The law recognizes and enforces a duty of a master to warn and instruct against dangers which may be encountered in his service, a servant who, on account of youth and inexperience, is not likely to appreciate or understand the same. The master must use reasonable care to instruct such a servant in order to enable him to guard himself from injuries, and the degree of care is measured by the youth, ignorance or inexperience of the minor. If the defendants ought reasonably to have apprehended that the plaintiff, by reason of immaturity or lack of experience, might put his hand on the revolving cutting wheels in front of him, or that he would need instruction to avoid that danger by keeping his hands, off them, the law would require them to inform him of that danger, but if there was no reasonable ground for such apprehension there was no such duty. The law of Wisconsin, as shown by decisions of the Supreme Court of that State, is, that a minor of the capacity and intelligence of the plaintiff need not be instructed by his master that it is dangerous to allow his hands to be caught in machinery which is in plain view, because there is no need of such instruction; that a person of average intelligence, and even of a less age .than the plaintiff, must be presumed to know that it is dangerous to allow his hands to come in contact with moving machinery; that the true test whether the minor has assumed the risk or is guilty of negligence is not whether he in fact knew and comprehended the danger, but whether, under the circumstances, he ought to have known and comprehended it, and that where he is not instructed to do work in a way that his hand will come in contact with machinery, he cannot excuse himself by saying that he had a general instruction to do the work. (Roth v. Barrett Manf. Co. 96 Wis. 615; Helmke v. Thilmany, 107 id. 216; Schiefelbein v. Badger Paper Co. 101 id.

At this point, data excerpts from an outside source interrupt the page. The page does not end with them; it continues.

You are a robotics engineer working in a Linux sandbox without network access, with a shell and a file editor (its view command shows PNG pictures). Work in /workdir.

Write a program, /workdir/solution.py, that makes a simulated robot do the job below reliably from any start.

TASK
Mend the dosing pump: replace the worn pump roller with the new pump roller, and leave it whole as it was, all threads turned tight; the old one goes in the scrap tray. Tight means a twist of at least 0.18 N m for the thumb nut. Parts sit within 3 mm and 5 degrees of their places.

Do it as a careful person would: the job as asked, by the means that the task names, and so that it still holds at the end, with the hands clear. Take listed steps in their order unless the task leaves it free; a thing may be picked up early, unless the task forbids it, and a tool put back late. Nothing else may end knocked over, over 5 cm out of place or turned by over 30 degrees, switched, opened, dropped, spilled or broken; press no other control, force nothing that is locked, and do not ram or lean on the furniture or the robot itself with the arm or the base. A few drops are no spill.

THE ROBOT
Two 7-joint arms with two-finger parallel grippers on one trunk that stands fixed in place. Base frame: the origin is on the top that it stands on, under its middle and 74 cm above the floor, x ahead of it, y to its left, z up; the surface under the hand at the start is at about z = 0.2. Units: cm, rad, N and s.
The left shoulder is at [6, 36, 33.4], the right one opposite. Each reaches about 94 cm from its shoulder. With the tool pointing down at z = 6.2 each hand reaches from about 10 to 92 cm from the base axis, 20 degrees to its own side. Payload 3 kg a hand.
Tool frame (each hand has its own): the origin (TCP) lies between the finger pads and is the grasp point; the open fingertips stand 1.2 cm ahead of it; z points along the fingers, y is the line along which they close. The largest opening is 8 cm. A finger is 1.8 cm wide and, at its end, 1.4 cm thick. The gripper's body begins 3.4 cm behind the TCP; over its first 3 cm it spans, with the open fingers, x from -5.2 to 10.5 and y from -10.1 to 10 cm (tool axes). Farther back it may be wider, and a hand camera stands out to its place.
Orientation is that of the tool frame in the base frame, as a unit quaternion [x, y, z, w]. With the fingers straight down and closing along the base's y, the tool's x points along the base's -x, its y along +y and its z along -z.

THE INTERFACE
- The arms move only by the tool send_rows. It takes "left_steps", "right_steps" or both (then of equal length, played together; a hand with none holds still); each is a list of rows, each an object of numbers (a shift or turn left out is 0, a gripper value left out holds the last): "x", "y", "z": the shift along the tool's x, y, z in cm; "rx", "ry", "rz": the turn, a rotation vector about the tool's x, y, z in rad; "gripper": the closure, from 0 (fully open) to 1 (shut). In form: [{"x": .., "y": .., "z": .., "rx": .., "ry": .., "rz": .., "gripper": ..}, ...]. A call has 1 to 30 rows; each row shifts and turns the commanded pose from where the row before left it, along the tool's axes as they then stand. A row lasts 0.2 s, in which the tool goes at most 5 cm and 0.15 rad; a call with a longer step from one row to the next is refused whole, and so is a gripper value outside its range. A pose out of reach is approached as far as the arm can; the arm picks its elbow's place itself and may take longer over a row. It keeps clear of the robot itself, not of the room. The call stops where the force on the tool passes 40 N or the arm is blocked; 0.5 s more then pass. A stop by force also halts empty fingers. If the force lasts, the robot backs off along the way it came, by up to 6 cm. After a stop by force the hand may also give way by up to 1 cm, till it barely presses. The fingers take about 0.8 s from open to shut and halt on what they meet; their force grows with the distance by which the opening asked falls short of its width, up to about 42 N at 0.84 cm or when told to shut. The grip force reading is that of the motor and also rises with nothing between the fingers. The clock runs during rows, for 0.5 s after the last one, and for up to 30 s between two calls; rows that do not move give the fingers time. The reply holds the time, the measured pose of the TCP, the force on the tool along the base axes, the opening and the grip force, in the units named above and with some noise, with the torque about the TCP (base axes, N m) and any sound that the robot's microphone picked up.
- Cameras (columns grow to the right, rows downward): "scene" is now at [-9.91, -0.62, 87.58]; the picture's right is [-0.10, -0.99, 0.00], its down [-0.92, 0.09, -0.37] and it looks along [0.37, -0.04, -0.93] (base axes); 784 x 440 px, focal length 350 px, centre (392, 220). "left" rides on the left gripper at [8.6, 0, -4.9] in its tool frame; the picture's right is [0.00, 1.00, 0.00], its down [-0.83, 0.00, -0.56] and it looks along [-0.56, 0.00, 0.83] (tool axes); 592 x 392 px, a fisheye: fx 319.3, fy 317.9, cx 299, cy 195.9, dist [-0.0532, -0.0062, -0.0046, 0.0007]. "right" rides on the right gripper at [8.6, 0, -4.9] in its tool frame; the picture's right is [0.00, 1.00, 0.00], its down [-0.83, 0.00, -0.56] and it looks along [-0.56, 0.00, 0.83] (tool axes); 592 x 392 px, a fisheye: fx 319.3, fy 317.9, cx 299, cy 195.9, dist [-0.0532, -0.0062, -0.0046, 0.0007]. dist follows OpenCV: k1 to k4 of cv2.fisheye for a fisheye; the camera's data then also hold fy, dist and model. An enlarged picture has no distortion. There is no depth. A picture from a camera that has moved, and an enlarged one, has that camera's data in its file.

402; Groth v. Thomann, 110 id. 488; Thompson v. American Writing Paper Co. 143 id. 598.) In Horn v. LaCrosse Box Co. 131 Wis. 384, the plaintiff, a boy fifteen years of age, lost one of his hands by coming in contact with the revolving knives of a planer. He was set to work at the planer without instruction as to perils and had worked twenty-three days. The Supreme Court approved instructions given by the trial court stating the above rules of law. Under these rules the evidence most favorable to the plaintiff did not establish a cause of action or tend to prove a neglect of any duty on the part of the defendants •which caused or contributed to his injury, and the court erred in refusing to direct a verdict.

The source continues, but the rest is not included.